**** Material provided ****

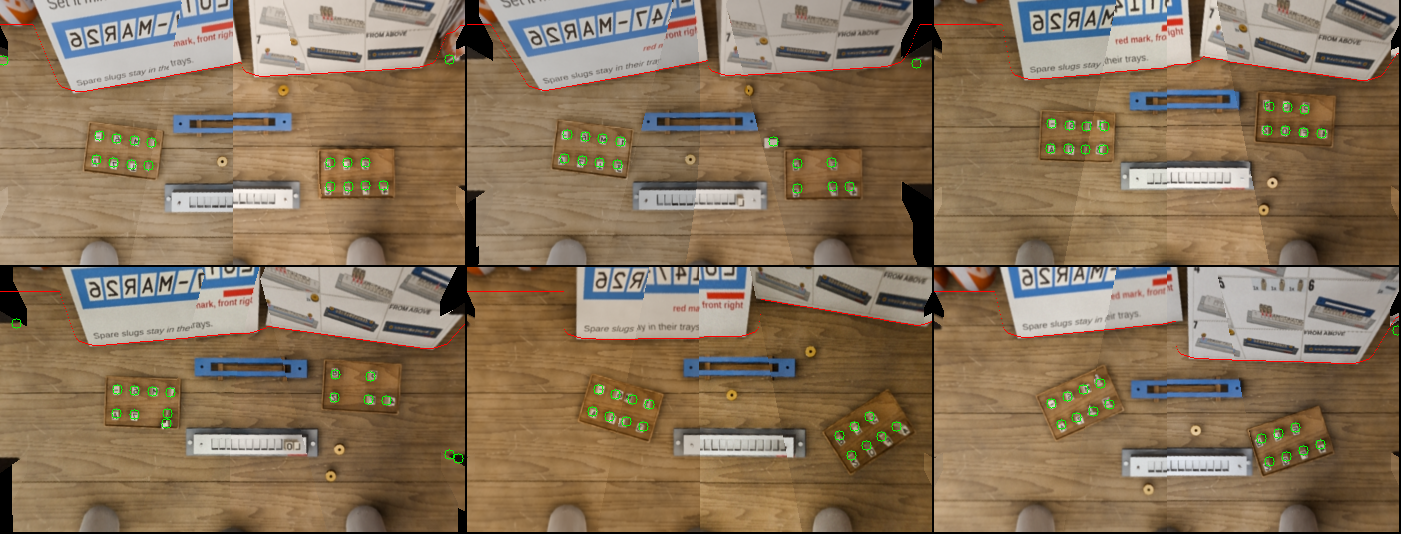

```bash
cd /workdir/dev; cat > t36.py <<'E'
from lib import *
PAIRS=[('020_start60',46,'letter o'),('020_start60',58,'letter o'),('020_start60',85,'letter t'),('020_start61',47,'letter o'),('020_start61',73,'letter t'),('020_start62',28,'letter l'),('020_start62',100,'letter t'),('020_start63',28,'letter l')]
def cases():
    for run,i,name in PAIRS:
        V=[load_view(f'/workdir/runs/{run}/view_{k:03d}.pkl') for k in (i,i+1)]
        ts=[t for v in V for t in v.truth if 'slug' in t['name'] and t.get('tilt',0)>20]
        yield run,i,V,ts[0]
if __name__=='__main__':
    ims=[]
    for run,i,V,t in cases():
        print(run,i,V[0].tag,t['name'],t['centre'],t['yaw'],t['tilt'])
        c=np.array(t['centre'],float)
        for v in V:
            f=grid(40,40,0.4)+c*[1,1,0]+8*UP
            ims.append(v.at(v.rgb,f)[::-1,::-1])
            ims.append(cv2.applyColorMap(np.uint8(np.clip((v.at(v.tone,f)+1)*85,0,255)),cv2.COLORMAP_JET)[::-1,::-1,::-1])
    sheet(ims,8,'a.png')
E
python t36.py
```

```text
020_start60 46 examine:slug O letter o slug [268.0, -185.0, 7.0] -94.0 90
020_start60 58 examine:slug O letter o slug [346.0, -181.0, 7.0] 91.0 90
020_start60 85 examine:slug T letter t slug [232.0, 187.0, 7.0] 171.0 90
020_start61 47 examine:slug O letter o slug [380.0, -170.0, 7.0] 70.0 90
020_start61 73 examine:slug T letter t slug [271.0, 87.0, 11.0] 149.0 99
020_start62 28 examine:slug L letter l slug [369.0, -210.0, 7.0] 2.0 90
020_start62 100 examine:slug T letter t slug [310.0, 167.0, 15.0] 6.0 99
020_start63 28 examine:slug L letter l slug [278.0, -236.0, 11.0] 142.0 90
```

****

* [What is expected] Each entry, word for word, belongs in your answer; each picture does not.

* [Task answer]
```bash
cd /workdir/dev; cat > t36.py <<'E'
from lib import *
PAIRS=[('020_start60',46,'letter o'),('020_start60',58,'letter o'),('020_start60',85,'letter t'),('020_start61',47,'letter o'),('020_start61',73,'letter t'),('020_start62',28,'letter l'),('020_start62',100,'letter t'),('020_start63',28,'letter l')]
def cases():
    for run,i,name in PAIRS:
        V=[load_view(f'/workdir/runs/{run}/view_{k:03d}.pkl') for k in (i,i+1)]
        ts=[t for v in V for t in v.truth if 'slug' in t['name'] and t.get('tilt',0)>20]
        yield run,i,V,ts[0]
if __name__=='__main__':
    ims=[]
    for run,i,V,t in cases():
        print(run,i,V[0].tag,t['name'],t['centre'],t['yaw'],t['tilt'])
        c=np.array(t['centre'],float)
        for v in V:
            f=grid(40,40,0.4)+c*[1,1,0]+8*UP
            ims.append(v.at(v.rgb,f)[::-1,::-1])
            ims.append(cv2.applyColorMap(np.uint8(np.clip((v.at(v.tone,f)+1)*85,0,255)),cv2.COLORMAP_JET)[::-1,::-1,::-1])
    sheet(ims,8,'a.png')
E
python t36.py
```

```text
020_start60 46 examine:slug O letter o slug [268.0, -185.0, 7.0] -94.0 90
020_start60 58 examine:slug O letter o slug [346.0, -181.0, 7.0] 91.0 90
020_start60 85 examine:slug T letter t slug [232.0, 187.0, 7.0] 171.0 90
020_start61 47 examine:slug O letter o slug [380.0, -170.0, 7.0] 70.0 90
020_start61 73 examine:slug T letter t slug [271.0, 87.0, 11.0] 149.0 99
020_start62 28 examine:slug L letter l slug [369.0, -210.0, 7.0] 2.0 90
020_start62 100 examine:slug T letter t slug [310.0, 167.0, 15.0] 6.0 99
020_start63 28 examine:slug L letter l slug [278.0, -236.0, 11.0] 142.0 90
```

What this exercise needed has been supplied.